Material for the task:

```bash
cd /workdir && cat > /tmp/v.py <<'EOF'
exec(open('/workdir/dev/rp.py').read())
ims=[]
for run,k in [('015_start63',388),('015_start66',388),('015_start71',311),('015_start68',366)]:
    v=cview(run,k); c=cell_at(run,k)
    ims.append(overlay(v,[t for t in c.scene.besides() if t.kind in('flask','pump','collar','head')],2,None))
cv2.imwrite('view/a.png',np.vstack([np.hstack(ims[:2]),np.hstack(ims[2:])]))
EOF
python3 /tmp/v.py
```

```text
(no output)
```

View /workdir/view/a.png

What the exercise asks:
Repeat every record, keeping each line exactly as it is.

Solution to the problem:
```bash
cd /workdir && cat > /tmp/v.py <<'EOF'
exec(open('/workdir/dev/rp.py').read())
ims=[]
for run,k in [('015_start63',388),('015_start66',388),('015_start71',311),('015_start68',366)]:
    v=cview(run,k); c=cell_at(run,k)
    ims.append(overlay(v,[t for t in c.scene.besides() if t.kind in('flask','pump','collar','head')],2,None))
cv2.imwrite('view/a.png',np.vstack([np.hstack(ims[:2]),np.hstack(ims[2:])]))
EOF
python3 /tmp/v.py
```

```text
(no output)
```

View /workdir/view/a.png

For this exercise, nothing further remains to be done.